Atasi trader gas, UU migas sebaiknya direvisi



JAKARTA. Undang-undang Nomor 22 tahun 2001 tentang minyak dan gas diminta untuk segera direvisi. Pasalnya, UU ini di salah gunakan oleh para trader gas untuk tumbuh dan berkembang.

Hal itu diungkapkan oleh praktisi migas Erie Soedarmo. Menurutnya dalam UU 22/2001 ini mengenal yang namanya trader sebagai salah satu bagian dari rantai bisnis migas. Adanya trader ini juga dipertegas dengan adannya PP No 36/2004 dan Peraturan Menteri ESDM 19/2009 yang mengakomodasi trader tanpa fasilitas untuk bermain di sektor hilir gas. “Padahal dalam pasar terbuka tidak boleh ada yang memiliki fasilitas dengan cara difasilitasi. Sebenarnya open access bisa berjalan di negara yang telah memiliki infrastruktur gas cukup matang. Sehingga para trader tersebut bisa hidup dikarenakan open access tersebut sudah muncul sendiri,” katanya.

Menurut Erie jika para trader tersebut memiliki fasilitas dengan cara di fasilitasi dengan menekan perusahaan lain, ini namanya tidak benar. “Dan ini kesalahan yang fatal. Oleh sebab itu UU 22 tahun 2001 tersebut harus segera direvisi,” terang Erie. Membentuk BUMN khusus


Untuk mengatasi masalah open access yang menjadi pemicu pertikaian antara PT Pertamina dan PT Perusahaan Gas Negara Tbk (PGN) menurut Eri sebaiknya dibentuk BUMN khusus yang fokus.  Dimana BUMN ini khusus membangun infrastruktur gas. Baik itu pipa transmisi, distribusi, FSRU, terminal LNG dan semua yang terkait dengan fasilitas gas yang dibutuhkan. Salah satu negara yang telah menerapkan adanya BUMN khusus ini adalah Singapura. Dikarenakan adanya keterbatasan lahan, membuat pembangunan infrastruktur gas di Singapura benar-benar dikuasai oleh negara dengan mendirikan Energy Market Authority Singapore. Lembaga ini mengatur semua trading dan pembangunan infrastruktur gas di Singapura. Lembaga ini yang juga kemudian menunjuk Singapore Power sebagai pelaksana tugasnya. Mereka melakukan open access karena semua risikonya diambil oleh pemerintah.
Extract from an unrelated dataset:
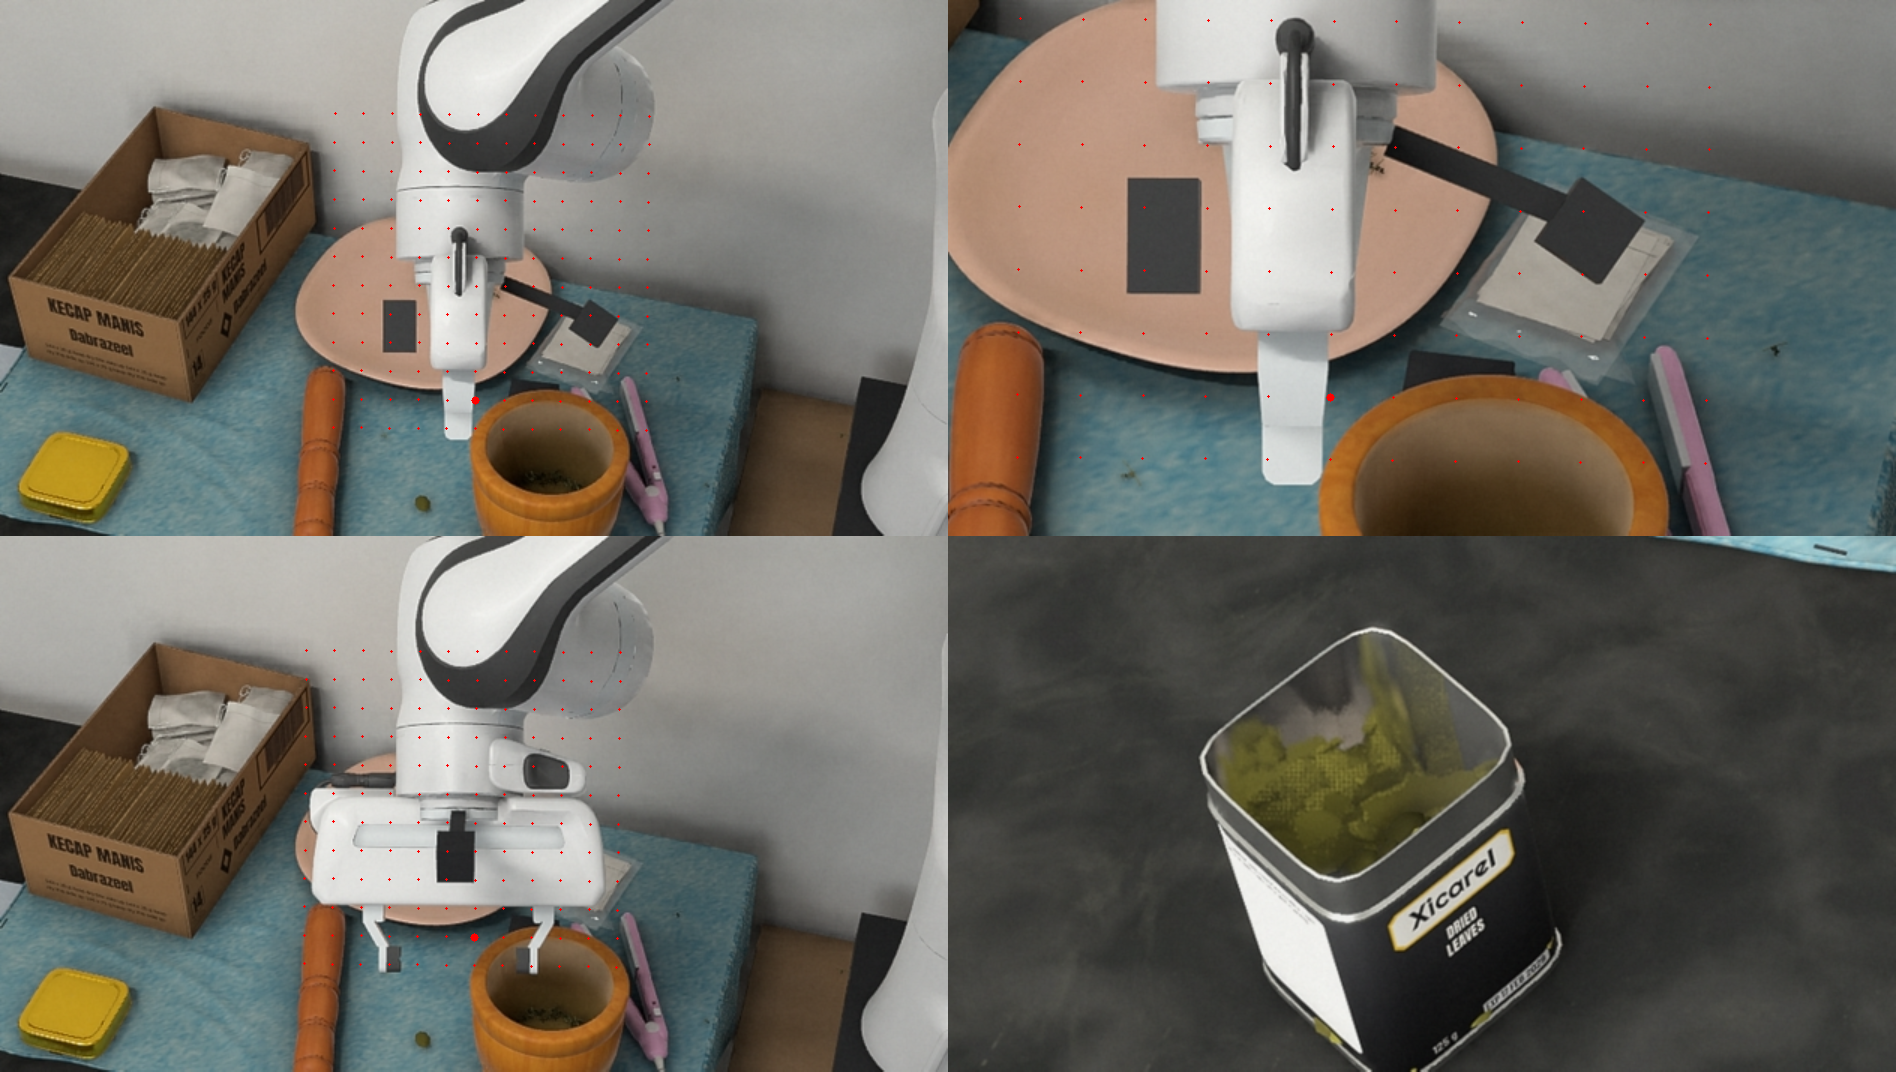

Jika pemerintah ingin memaksakan open access diberlakukan di pipa PGN, tentu saja akan terjadi pro-kontra. Sebab saat ini PGN menjalankan dua fungsi. Pertama mereka sebagai investor yang membangun jaringan pipa, di sisi yang lain dia jualan gas.

Semua beban investasinya dibebankan kepada harga jual gasnya. “Jika mereka di unbundling, sekarang bagaimana PGN bisa mengembalikan biaya investasi yang telah dikeluarkan selama ini,” tanya Erie. Nantinya BUMN ini sangat independen dan tidak boleh ada interest apa pun. BUMN ini juga harus langsung di bawah Kementerian BUMN. Tujuannya agar BUMN khusus ini bisa menjalankan sebagian fungsi pemerintah yaitu mengembangkan infrastruktur gas.

Mereka cuma memikirkan membangun infrastruktur gas. Bahkan mengembangkan infrastruktur gas yang mungkin saat ini belum dinilai menguntungkan.  Dikarenakan sifatnya yang independen, BUMN ini nantinya bisa mendapatkan fasilitas pendanaan baik itu dari pemerintah, swasta, dana hibah, bantuan luar negeri, pinjaman dari pihak swasta maupun asing. Pinjaman tersebut nantinya akan dibayarkan oleh BUMN khusus dari pengelolaan gas yang didapatkan. Erie berharap dengan adanya BUMN khusus yang membangun infrastruktur gas ini bisa membuat perseteruan antara Pertamina dan PGN kembali mereda.